Sunday, February 04, 2007

end of the market...

so, this entry is going to be a kind of a rough draft of another entry that will tell more about the market and the things i saw and did, and the people i met. pictures will be included too, of course. but i have some time to kill before i head back to my room in porjus, so i am in the tourist office in jokkmokk using the internet.

actually, i think i'll write about the past 24 hours, which, i think, have been some of the best and most informative since i've been in sweden. i've spent pretty much the past 24 hours hanging out solely with Sami reindeer herders, who by the way have been the only people really to talk to me since i've been in Jokkmokk. i spoke to one swedish man (more on him later), but other than that it has been almost only Sami. i will also take this opportunity to say that, unlike the wikipedia article implies, everyone i've spoken to herds reindeer...the wikipedia thing makes it sound rare, but i don't think that's the case at all, at least not around here.

last night i met some Sami boys from a more southern part of Sweden. saturday night at the winter market is a ridiculously drunk affair...most people live in very rural areas (one of the boys said he lived in a "village of 4 people") and so this is one of the few times of the year when they get to see each other and take a break from work. anyway, we went to their apartments at the Sami school and they put on their traditional clothing in preparation for this big dance for the youths that i also attended with them. i have to say it was really amazing to dance with someone wearing shoes and pants made of reindeer and beautiful, colorful regional jackets. everyone there was dressed this way. i ended up spending the night at the Sami school with a big group of people...i can't say i slept well though, as all night people were climbing in and out of the windows (for some reason the police were not allowing guests into the rooms), and it was quite noisy with all the drunken kids speaking Sami and Swedish and probably Norweigan as well...

this morning, after wandering out in the snow for a good hour trying to figure out what to do till the only bus to Porjus would come at 5pm, i met an older Sami in his 50's, Nils, from Norway in a restaurant and talked with him for many hours. it turns out that his brother is the wealthiest reindeer herder in the world, with 30,000 head of reindeer. Nils himself is a translator for about 6 different languages and worked at the university in Tromso. in my book he drew a diagram of the "brand pattern" (actually cuts) made in the ears of the reindeer that they use to mark their herd. one of the boys last night did as well, and now i have about 4 drawings of the shape of a reindeer ear with these cut patterns in my book. soon we were joined by A., who, it turns out, is another wealthy reindeer herder from Kautokeino, Norway. A. is the only person under 35 (he is 26) in his district to have a certain amount heads of reindeer - his father has many more, of course, but even the amount he has reindeer = wealthy. he is also going to be in a film coming out this year showing at Cannes about the village he lives in, "Kautokeino 1852". another interesting fact - his uncle is Ole Henrik Magga, who was the first president of the Norweigan Sami Parliament, and the current president of the UN permanent forum for indigenous people. anyway, he spoke a lot about his life as a herder. it turns out his family, like many others who work with reindeer, is somewhat nomadic - they live in 4 different places throughout the year, moving with the reindeer from place to place. he kept saying interesting things throughout the conversation like "i like wild animals, because they respect you, i don't like tame ones..." and drawing diagrams of the best ways to skin a reindeer or tips on how to properly train a sheepdog.

...

A. told me all manners of things about Kautokeino and it's history. he said that maybe less than 100 years ago, there was an incident where a scholar took one of the ancient sacred stones, located in the mountain there and put it in a museum in a big city somewhere. he was sick for 20 years before a Sami woman told him if he returned it to the spot he would get better. he did this and sure enough, got better. A. says he passes the stone each year on the way to one of the seasonal pastures, and that he arranges 20 of his reindeer all around the stone so that it might bring him and the reindeer good luck. this stone however, is not originally the main and most powerful stone: the original stone was buried inside the mountain by the Sami priests during past Norweigan attempts to suppress the Sami culture.

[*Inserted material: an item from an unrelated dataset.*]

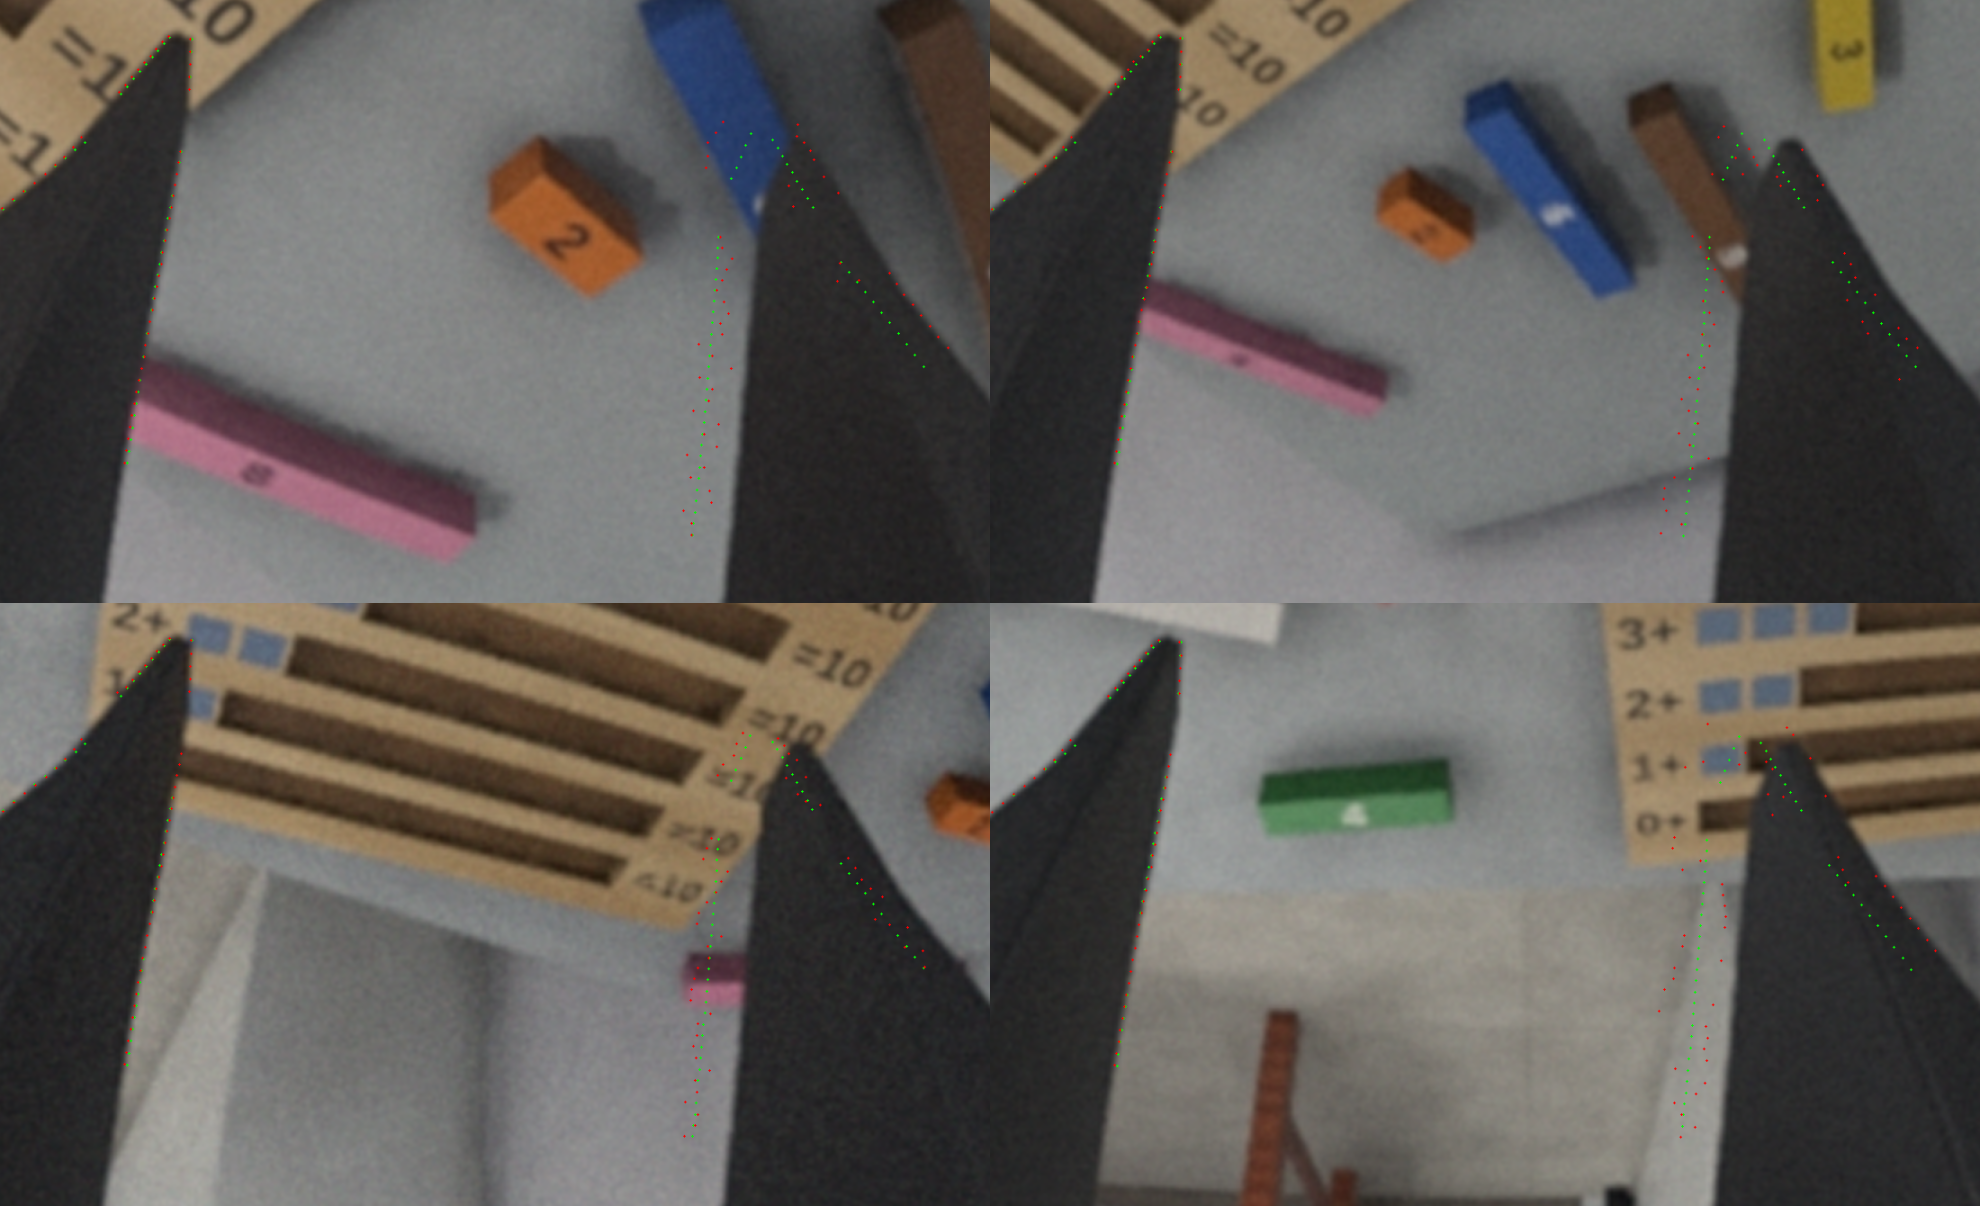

earlier yesterday I was supposed to attend high mass in Sami at the church, to perhaps make an audio recording, but I could not tear myself away from such engaging conversation. we sat for about 4 hours or more talking before they left to drive back to Norway. A. had to work - he had three days to slaughter and prepare the meat of 30 reindeer to take to Oslo.

ok, i will stop for now and write more about these things in a few hours when i am back in porjus....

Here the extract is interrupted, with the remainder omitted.